'>

Tuesday, 4 February 2025

AIS data to inform small scale fisheries management and marine spatial planning - paper.

 

Example of basic AIS data from VesselTracker.

The paper investigates the potential of using Automatic Identification Systems (AIS) data to inform small-scale fisheries management and marine spatial planning, specifically along the Scottish coast. AIS, originally designed for collision avoidance, broadcasts a vessel's position, track, and speed. By modeling AIS data reception and utilizing open-source Geographic Information System software, the study analyzes three months of AIS data from 274 small-scale fishing vessels. The research provides valuable insights into trip durations, distances traveled, and dependency on fishing grounds, while also addressing the challenges and opportunities presented by the uneven coverage of AIS receivers, especially in complex coastal topographies.

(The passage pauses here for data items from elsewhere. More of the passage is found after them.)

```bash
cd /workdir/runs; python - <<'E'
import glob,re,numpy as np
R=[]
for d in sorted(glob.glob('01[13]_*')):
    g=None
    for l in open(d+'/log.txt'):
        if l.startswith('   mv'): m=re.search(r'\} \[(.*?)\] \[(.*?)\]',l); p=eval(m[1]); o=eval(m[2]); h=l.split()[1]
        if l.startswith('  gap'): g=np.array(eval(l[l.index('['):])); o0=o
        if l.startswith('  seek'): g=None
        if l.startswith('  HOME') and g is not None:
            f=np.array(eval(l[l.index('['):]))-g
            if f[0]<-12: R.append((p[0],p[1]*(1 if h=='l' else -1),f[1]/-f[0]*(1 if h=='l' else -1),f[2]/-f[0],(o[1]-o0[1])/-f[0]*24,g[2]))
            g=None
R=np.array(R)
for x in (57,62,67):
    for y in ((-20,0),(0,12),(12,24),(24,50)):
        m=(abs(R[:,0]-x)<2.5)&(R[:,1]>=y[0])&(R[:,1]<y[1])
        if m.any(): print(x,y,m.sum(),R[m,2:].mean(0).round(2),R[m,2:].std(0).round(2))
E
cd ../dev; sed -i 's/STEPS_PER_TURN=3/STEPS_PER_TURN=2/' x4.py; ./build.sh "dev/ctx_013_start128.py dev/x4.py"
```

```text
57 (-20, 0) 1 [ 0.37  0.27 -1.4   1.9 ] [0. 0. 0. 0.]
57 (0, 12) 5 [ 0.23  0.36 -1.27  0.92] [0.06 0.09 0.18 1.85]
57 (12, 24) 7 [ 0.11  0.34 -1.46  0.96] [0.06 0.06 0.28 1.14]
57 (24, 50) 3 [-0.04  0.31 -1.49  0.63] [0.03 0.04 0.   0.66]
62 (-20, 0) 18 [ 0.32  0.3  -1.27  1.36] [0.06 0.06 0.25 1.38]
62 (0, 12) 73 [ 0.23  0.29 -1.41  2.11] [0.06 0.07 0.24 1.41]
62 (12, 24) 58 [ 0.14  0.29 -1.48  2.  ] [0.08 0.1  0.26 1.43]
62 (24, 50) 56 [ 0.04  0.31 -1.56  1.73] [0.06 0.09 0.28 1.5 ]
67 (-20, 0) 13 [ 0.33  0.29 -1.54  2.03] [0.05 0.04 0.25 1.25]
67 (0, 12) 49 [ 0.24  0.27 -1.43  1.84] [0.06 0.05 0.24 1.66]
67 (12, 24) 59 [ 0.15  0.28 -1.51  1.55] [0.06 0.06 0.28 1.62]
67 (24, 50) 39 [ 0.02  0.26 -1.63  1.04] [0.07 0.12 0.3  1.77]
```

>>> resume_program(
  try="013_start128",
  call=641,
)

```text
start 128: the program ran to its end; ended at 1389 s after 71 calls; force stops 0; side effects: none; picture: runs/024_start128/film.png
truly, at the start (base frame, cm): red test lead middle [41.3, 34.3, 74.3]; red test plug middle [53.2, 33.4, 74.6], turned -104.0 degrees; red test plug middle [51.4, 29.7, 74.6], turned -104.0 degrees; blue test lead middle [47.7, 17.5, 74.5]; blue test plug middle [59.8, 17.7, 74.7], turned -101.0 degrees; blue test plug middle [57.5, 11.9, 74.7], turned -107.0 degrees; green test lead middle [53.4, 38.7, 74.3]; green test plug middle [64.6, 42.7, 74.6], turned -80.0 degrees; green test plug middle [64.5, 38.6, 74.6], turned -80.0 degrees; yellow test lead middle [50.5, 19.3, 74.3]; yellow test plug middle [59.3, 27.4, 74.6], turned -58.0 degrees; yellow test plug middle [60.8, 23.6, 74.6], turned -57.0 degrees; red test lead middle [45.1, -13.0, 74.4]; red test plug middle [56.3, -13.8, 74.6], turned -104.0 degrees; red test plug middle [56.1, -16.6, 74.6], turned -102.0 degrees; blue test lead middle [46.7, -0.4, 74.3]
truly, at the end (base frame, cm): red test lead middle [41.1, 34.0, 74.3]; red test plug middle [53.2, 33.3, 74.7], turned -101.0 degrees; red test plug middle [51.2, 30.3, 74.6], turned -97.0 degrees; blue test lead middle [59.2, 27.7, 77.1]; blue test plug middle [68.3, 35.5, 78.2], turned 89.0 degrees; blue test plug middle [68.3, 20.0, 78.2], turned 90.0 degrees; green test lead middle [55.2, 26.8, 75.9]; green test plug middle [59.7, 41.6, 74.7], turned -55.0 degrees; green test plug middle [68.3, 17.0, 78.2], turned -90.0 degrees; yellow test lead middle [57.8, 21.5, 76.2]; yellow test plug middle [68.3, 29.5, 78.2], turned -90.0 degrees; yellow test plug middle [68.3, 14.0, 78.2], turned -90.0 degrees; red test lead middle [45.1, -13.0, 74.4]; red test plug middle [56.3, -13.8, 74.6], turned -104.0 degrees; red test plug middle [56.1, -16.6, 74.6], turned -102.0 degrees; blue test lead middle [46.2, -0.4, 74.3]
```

The aim is to enhance understanding of fishing activities, inform management practices, and support the sustainable use of marine resources.

Paper by Tania Mendo  Publisher: Elsevier BV Publication

What are the main benefits of using AIS data for small-scale fisheries management? 

AIS data provides several benefits for small-scale fisheries management, including:
  • Characterization of Fishing Trips: AIS data can help identify and analyze individual fishing trips by filtering out non-fishing movements, thus giving insights into actual fishing activities.
  • Spatial Planning Support: The data's ability to illustrate the spatio-temporal distribution of fishing activities can inform marine spatial planning, aiding in the efficient allocation of marine resources and compliance with conservation policies.
  • Integration with Other Data: The study suggests that integrating AIS data with other relevant metrics can improve fisheries management and enhance understanding of fisheries interactions with the environment.
What limitations of AIS data are highlighted in the study for regulatory purposes? 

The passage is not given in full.